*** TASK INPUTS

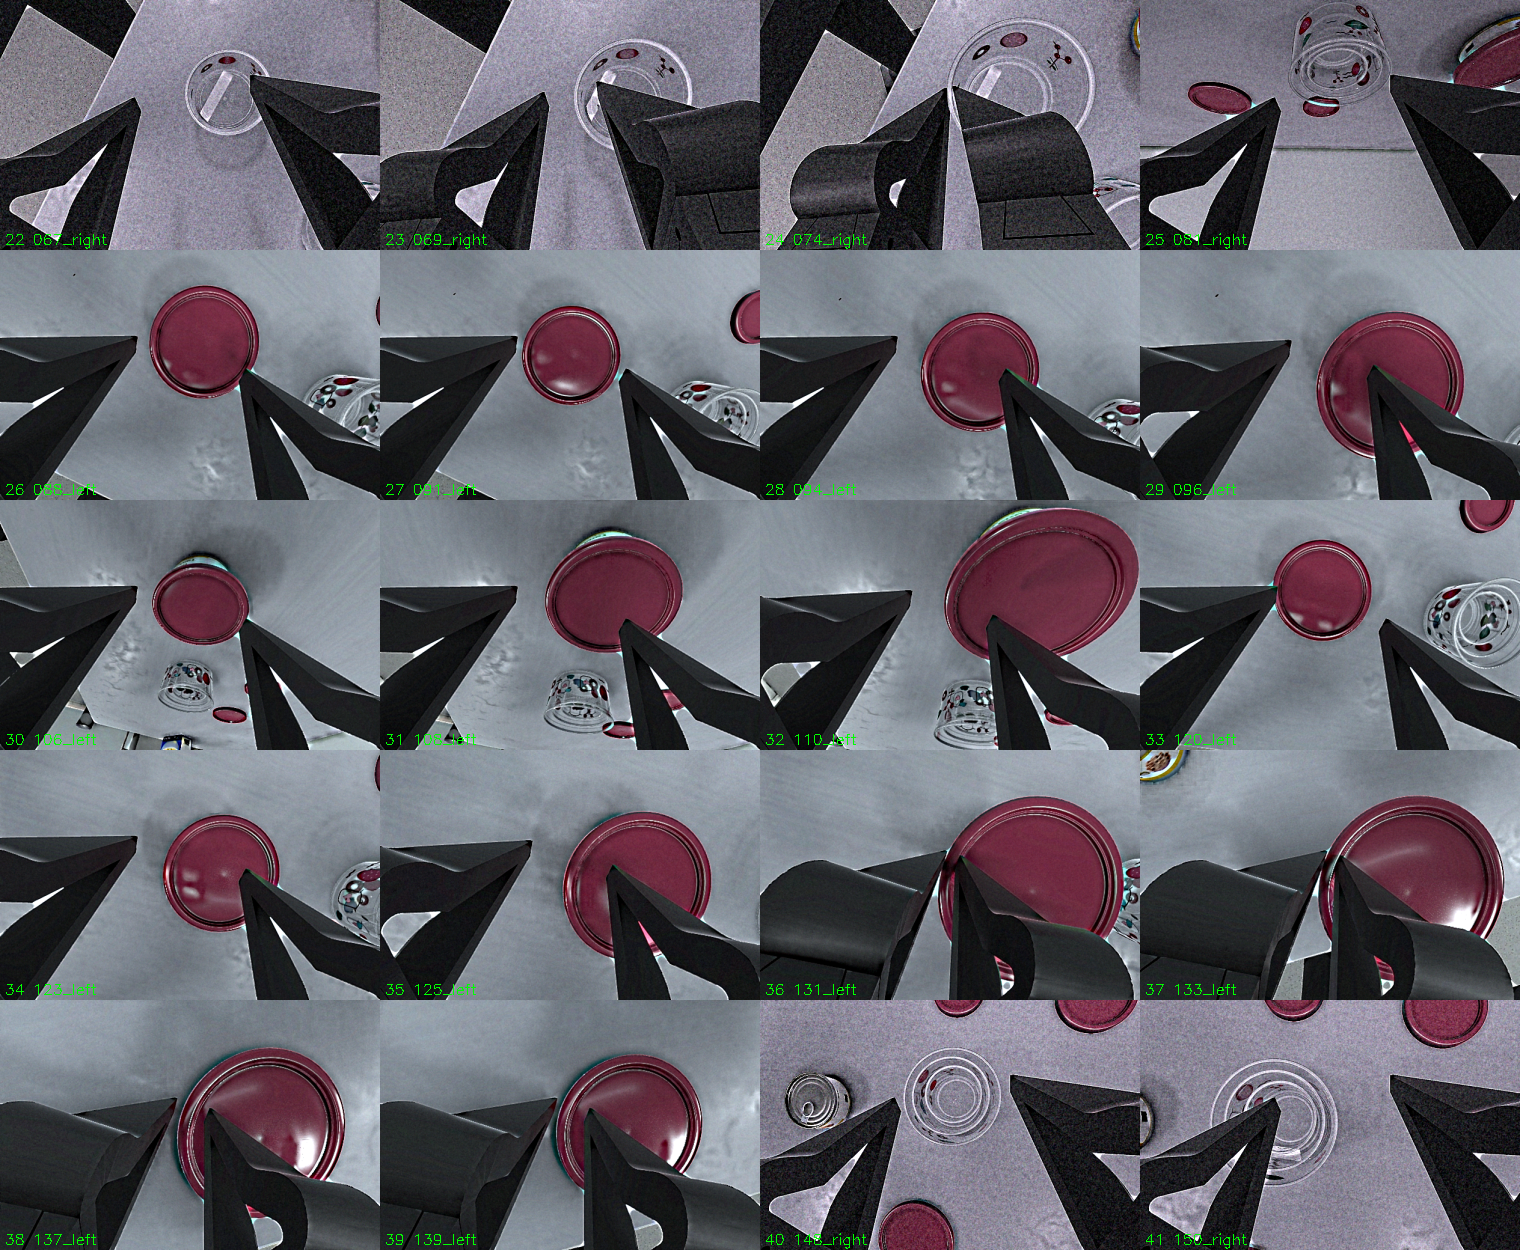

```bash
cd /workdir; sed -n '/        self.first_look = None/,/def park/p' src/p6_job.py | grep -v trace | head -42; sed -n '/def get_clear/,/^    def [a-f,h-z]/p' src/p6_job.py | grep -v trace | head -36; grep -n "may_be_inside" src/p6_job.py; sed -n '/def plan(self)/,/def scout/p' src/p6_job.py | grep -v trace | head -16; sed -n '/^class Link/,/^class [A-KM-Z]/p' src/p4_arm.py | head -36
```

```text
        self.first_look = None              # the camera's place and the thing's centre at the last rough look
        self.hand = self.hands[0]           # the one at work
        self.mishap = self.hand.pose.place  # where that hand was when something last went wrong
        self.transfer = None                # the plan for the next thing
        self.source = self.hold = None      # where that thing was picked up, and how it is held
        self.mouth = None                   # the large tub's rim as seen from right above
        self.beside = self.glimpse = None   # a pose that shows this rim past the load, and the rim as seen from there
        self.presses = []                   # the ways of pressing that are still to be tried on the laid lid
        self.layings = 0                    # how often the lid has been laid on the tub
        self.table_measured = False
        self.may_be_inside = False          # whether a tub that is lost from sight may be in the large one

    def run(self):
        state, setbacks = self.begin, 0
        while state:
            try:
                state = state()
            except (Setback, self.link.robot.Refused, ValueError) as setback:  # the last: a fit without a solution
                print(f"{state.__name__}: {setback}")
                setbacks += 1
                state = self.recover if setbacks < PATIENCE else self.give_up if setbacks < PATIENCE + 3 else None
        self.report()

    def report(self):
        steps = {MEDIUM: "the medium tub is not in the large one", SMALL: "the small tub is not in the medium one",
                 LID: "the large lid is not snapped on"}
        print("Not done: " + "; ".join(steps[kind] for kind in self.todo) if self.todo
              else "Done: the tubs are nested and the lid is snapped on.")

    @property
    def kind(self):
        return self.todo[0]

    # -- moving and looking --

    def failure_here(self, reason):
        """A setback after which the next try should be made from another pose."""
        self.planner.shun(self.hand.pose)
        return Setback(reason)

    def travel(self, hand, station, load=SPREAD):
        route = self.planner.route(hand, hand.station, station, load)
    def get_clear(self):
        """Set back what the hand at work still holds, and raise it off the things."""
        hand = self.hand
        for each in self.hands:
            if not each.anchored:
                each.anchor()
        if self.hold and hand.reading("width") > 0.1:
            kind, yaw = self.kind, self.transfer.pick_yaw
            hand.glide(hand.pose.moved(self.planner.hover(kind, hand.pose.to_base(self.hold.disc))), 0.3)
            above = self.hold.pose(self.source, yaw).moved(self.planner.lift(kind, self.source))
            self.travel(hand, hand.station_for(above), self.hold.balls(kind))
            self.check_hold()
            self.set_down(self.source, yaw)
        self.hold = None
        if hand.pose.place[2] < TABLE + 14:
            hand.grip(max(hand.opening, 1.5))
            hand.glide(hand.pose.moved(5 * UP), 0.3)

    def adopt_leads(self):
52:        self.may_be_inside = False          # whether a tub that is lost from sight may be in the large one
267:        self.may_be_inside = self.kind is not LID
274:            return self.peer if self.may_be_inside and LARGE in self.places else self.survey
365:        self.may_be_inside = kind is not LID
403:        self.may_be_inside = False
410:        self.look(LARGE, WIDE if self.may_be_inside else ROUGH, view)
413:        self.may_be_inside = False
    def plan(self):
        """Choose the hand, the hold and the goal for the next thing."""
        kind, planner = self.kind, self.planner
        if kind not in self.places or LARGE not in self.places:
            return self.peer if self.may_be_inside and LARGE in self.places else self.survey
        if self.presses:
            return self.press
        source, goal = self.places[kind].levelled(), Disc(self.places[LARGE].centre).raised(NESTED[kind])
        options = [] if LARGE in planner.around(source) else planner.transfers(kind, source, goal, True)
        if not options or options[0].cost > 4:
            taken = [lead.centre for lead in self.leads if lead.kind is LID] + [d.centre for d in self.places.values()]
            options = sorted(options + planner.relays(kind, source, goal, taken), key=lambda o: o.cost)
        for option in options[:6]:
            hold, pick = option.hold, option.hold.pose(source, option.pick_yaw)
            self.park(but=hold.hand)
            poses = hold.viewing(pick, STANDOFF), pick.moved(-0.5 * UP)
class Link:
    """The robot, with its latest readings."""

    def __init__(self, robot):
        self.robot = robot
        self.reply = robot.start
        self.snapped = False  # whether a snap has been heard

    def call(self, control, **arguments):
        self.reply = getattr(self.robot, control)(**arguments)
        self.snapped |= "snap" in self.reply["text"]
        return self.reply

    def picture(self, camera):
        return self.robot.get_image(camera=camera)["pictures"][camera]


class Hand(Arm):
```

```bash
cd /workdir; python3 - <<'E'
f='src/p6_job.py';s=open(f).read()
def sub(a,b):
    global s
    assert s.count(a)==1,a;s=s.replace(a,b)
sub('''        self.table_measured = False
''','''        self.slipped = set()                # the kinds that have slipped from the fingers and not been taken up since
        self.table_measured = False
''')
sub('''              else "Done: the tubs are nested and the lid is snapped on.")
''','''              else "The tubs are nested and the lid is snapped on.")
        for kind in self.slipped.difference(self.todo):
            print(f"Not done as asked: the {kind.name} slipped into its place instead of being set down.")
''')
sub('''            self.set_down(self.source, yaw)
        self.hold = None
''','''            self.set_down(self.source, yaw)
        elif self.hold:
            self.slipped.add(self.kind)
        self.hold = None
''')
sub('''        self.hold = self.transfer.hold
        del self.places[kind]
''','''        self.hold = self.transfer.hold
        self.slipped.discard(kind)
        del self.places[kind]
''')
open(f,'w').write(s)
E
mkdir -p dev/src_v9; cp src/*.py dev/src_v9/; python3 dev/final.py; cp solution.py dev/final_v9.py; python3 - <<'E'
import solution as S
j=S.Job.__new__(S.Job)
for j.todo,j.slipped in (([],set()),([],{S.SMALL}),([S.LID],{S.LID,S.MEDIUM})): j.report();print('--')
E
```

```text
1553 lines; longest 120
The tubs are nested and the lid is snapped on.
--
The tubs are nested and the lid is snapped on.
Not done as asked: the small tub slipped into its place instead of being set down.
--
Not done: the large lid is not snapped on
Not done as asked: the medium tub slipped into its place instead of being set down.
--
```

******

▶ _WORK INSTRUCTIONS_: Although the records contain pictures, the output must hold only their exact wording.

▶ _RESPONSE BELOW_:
```bash
cd /workdir; sed -n '/        self.first_look = None/,/def park/p' src/p6_job.py | grep -v trace | head -42; sed -n '/def get_clear/,/^    def [a-f,h-z]/p' src/p6_job.py | grep -v trace | head -36; grep -n "may_be_inside" src/p6_job.py; sed -n '/def plan(self)/,/def scout/p' src/p6_job.py | grep -v trace | head -16; sed -n '/^class Link/,/^class [A-KM-Z]/p' src/p4_arm.py | head -36
```

```text
        self.first_look = None              # the camera's place and the thing's centre at the last rough look
        self.hand = self.hands[0]           # the one at work
        self.mishap = self.hand.pose.place  # where that hand was when something last went wrong
        self.transfer = None                # the plan for the next thing
        self.source = self.hold = None      # where that thing was picked up, and how it is held
        self.mouth = None                   # the large tub's rim as seen from right above
        self.beside = self.glimpse = None   # a pose that shows this rim past the load, and the rim as seen from there
        self.presses = []                   # the ways of pressing that are still to be tried on the laid lid
        self.layings = 0                    # how often the lid has been laid on the tub
        self.table_measured = False
        self.may_be_inside = False          # whether a tub that is lost from sight may be in the large one

    def run(self):
        state, setbacks = self.begin, 0
        while state:
            try:
                state = state()
            except (Setback, self.link.robot.Refused, ValueError) as setback:  # the last: a fit without a solution
                print(f"{state.__name__}: {setback}")
                setbacks += 1
                state = self.recover if setbacks < PATIENCE else self.give_up if setbacks < PATIENCE + 3 else None
        self.report()

    def report(self):
        steps = {MEDIUM: "the medium tub is not in the large one", SMALL: "the small tub is not in the medium one",
                 LID: "the large lid is not snapped on"}
        print("Not done: " + "; ".join(steps[kind] for kind in self.todo) if self.todo
              else "Done: the tubs are nested and the lid is snapped on.")

    @property
    def kind(self):
        return self.todo[0]

    # -- moving and looking --

    def failure_here(self, reason):
        """A setback after which the next try should be made from another pose."""
        self.planner.shun(self.hand.pose)
        return Setback(reason)

    def travel(self, hand, station, load=SPREAD):
        route = self.planner.route(hand, hand.station, station, load)
    def get_clear(self):
        """Set back what the hand at work still holds, and raise it off the things."""
        hand = self.hand
        for each in self.hands:
            if not each.anchored:
                each.anchor()
        if self.hold and hand.reading("width") > 0.1:
            kind, yaw = self.kind, self.transfer.pick_yaw
            hand.glide(hand.pose.moved(self.planner.hover(kind, hand.pose.to_base(self.hold.disc))), 0.3)
            above = self.hold.pose(self.source, yaw).moved(self.planner.lift(kind, self.source))
            self.travel(hand, hand.station_for(above), self.hold.balls(kind))
            self.check_hold()
            self.set_down(self.source, yaw)
        self.hold = None
        if hand.pose.place[2] < TABLE + 14:
            hand.grip(max(hand.opening, 1.5))
            hand.glide(hand.pose.moved(5 * UP), 0.3)

    def adopt_leads(self):
52:        self.may_be_inside = False          # whether a tub that is lost from sight may be in the large one
267:        self.may_be_inside = self.kind is not LID
274:            return self.peer if self.may_be_inside and LARGE in self.places else self.survey
365:        self.may_be_inside = kind is not LID
403:        self.may_be_inside = False
410:        self.look(LARGE, WIDE if self.may_be_inside else ROUGH, view)
413:        self.may_be_inside = False
    def plan(self):
        """Choose the hand, the hold and the goal for the next thing."""
        kind, planner = self.kind, self.planner
        if kind not in self.places or LARGE not in self.places:
            return self.peer if self.may_be_inside and LARGE in self.places else self.survey
        if self.presses:
            return self.press
        source, goal = self.places[kind].levelled(), Disc(self.places[LARGE].centre).raised(NESTED[kind])
        options = [] if LARGE in planner.around(source) else planner.transfers(kind, source, goal, True)
        if not options or options[0].cost > 4:
            taken = [lead.centre for lead in self.leads if lead.kind is LID] + [d.centre for d in self.places.values()]
            options = sorted(options + planner.relays(kind, source, goal, taken), key=lambda o: o.cost)
        for option in options[:6]:
            hold, pick = option.hold, option.hold.pose(source, option.pick_yaw)
            self.park(but=hold.hand)
            poses = hold.viewing(pick, STANDOFF), pick.moved(-0.5 * UP)
class Link:
    """The robot, with its latest readings."""

    def __init__(self, robot):
        self.robot = robot
        self.reply = robot.start
        self.snapped = False  # whether a snap has been heard

    def call(self, control, **arguments):
        self.reply = getattr(self.robot, control)(**arguments)
        self.snapped |= "snap" in self.reply["text"]
        return self.reply

    def picture(self, camera):
        return self.robot.get_image(camera=camera)["pictures"][camera]


class Hand(Arm):
```

```bash
cd /workdir; python3 - <<'E'
f='src/p6_job.py';s=open(f).read()
def sub(a,b):
    global s
    assert s.count(a)==1,a;s=s.replace(a,b)
sub('''        self.table_measured = False
''','''        self.slipped = set()                # the kinds that have slipped from the fingers and not been taken up since
        self.table_measured = False
''')
sub('''              else "Done: the tubs are nested and the lid is snapped on.")
''','''              else "The tubs are nested and the lid is snapped on.")
        for kind in self.slipped.difference(self.todo):
            print(f"Not done as asked: the {kind.name} slipped into its place instead of being set down.")
''')
sub('''            self.set_down(self.source, yaw)
        self.hold = None
''','''            self.set_down(self.source, yaw)
        elif self.hold:
            self.slipped.add(self.kind)
        self.hold = None
''')
sub('''        self.hold = self.transfer.hold
        del self.places[kind]
''','''        self.hold = self.transfer.hold
        self.slipped.discard(kind)
        del self.places[kind]
''')
open(f,'w').write(s)
E
mkdir -p dev/src_v9; cp src/*.py dev/src_v9/; python3 dev/final.py; cp solution.py dev/final_v9.py; python3 - <<'E'
import solution as S
j=S.Job.__new__(S.Job)
for j.todo,j.slipped in (([],set()),([],{S.SMALL}),([S.LID],{S.LID,S.MEDIUM})): j.report();print('--')
E
```

```text
1553 lines; longest 120
The tubs are nested and the lid is snapped on.
--
The tubs are nested and the lid is snapped on.
Not done as asked: the small tub slipped into its place instead of being set down.
--
Not done: the large lid is not snapped on
Not done as asked: the medium tub slipped into its place instead of being set down.
--
```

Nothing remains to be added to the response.